Enfin, pour ceux qui pourraient penser que la mise en avant de J.F Tamellini signifie que les leçons de ces 18 mois de «lutte» à reculons contre le gouvernement ont été tirées, ils devront y regarder de plus près. Beaucoup s’interrogent d’ailleurs, comme cette militante de Charleroi: «je me suis posé de sérieuses questions ce matin en entendant cela… Avec une telle déclaration est-il nécessaire de descendre dans les rues le 29/09? Qu’ils se mettent autour de la table directement… ».
Un écran de fumée
Dès l’après-midi du mercredi 24, tous les autres médias, faisant au passage une fameuse soupe à propos du fonctionnement de la FGTB, ont occulté toute cette partie des déclarations de J.F. Tamellini, préférant lancer une polémique autour d’anciens tweets. On parle alors des «casseroles de Tamellini» ; à la FEB on s’indigne de son «langage insultant», «Ce genre d’affirmation, c’est du populisme, qu’il soit de droite ou de gauche», réagit le patron de Pairi Daiza.

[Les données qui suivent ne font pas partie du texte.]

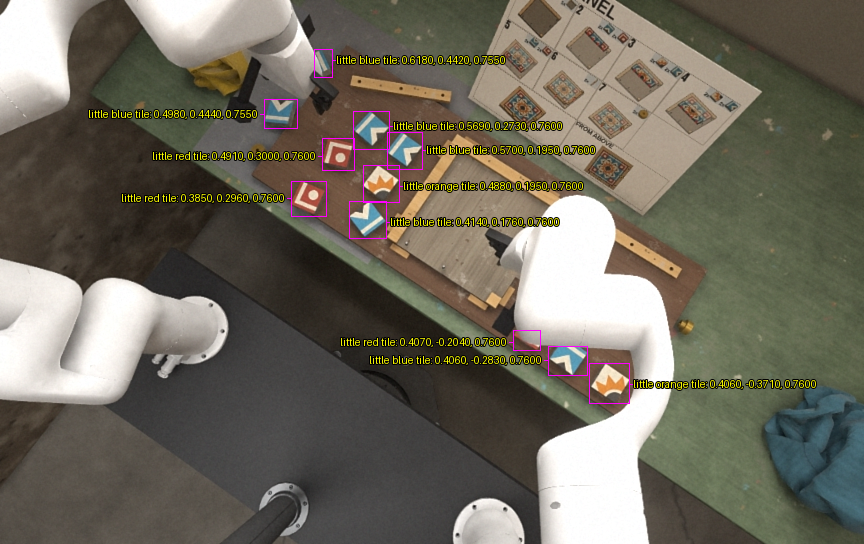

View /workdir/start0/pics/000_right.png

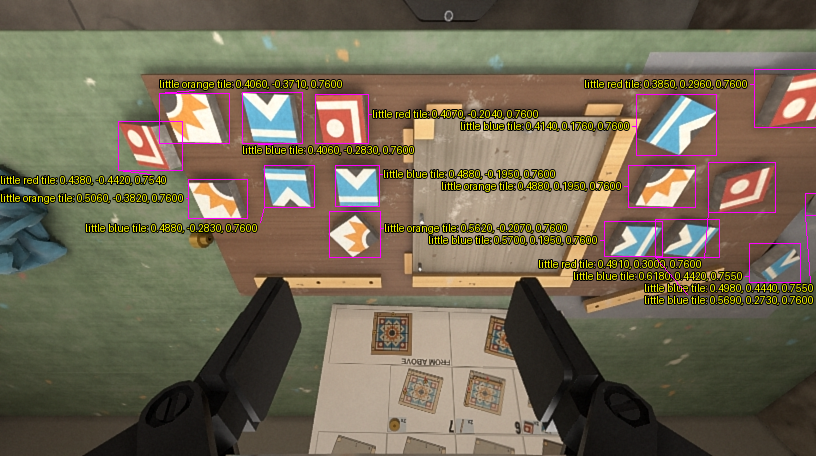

Il est bien évident que cette mini-campagne de presse ne vise pas que J.F. Tamellini. À la veille d’une rentrée sur fond de mécontentement grandissant mais qui cherche sa voie, ce sont les militant.e.s, les travailleurs/euses qu’on essaie de démoraliser. Ce qu’ils attendent de leurs organisations, ce sont des objectifs et une stratégie d’action clairs. Comme le résume fort bien ce militant du Centre: «Je serai là le 29 septembre et je mobiliserai aussi pour le 7 octobre. Mais ces jours-là, j’exprimerai aussi qu’il nous faut un plan d’actions pour faire chuter le gouvernement. Cela veut dire aussi que l’on doit se battre pour un syndicalisme de combat (plutôt que de concertation), démocratique et indépendant».